Professor Marshall told MPs that 'somewhere from 5-10% more patients are being seen' in general practice now compared with an equivalent period before the COVID-19 pandemic.

He added: 'In addition to that we are seeing much more complex problems in the consultations - the average consultation is 9.8 minutes, the average number of problems dealt with is now nearly three - so three minutes per complex problem we are dealing with in general practice - it is very difficult to deliver that.'

Face-to-face appointments remain fundamental for general practice, particularly for complex cases, Professor Marshall told the committee. However, he said the profession had come to understand from the experience of the pandemic that 'we can do more remotely than we thought'.

Remote care

He said practices that had been early adopters of remote consultations had found that it took two to three years for patients and clinicians to adjust - and that a similar process would have to happen nationally.

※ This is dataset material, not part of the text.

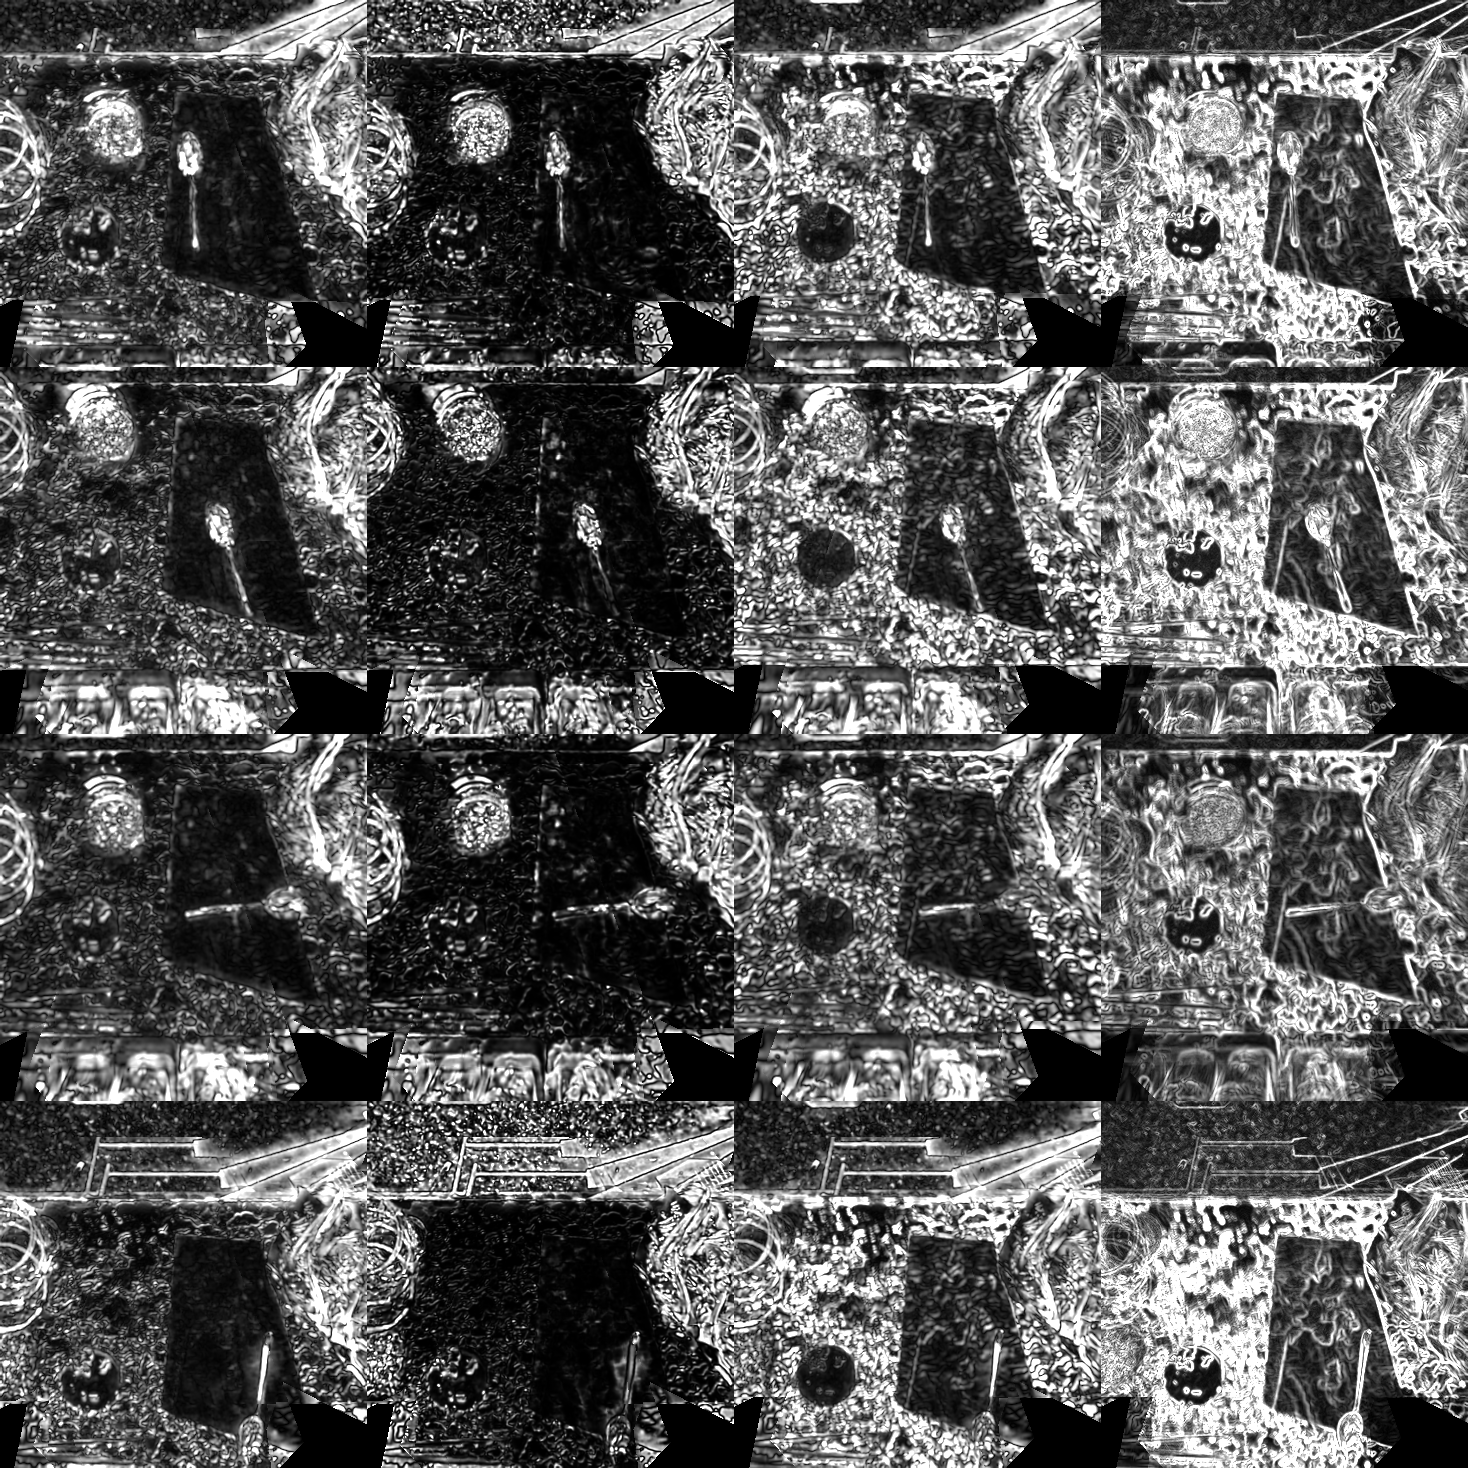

The right balance between face-to-face and remote care varied from practice to practice depending on the population, Professor Marshall told MPs. But he argued that nationally, the current ratio was 'about right' - with around 56% of appointments in person, compared with around 80% pre-pandemic.

Professor Marshall also warned MPs that for healthcare services, the pandemic was 'far from over' - even if rules had changed for 'pubs and clubs' - and that practices continued to follow NHS advice to maintain good infection control.

He also called for a drive to reduce unnecssary bureaucracy in general practice to adjust the balance between the amount of time GPs spend on direct patient care and administrative work.

Citing bureaucracy in 'ticking the boxes' for QOF, medical forms that could be completed by other clinicians, the potential for an expansion of non-medical prescribing and CQC checks, he called on MPs to reduce the administrative burden on GPs.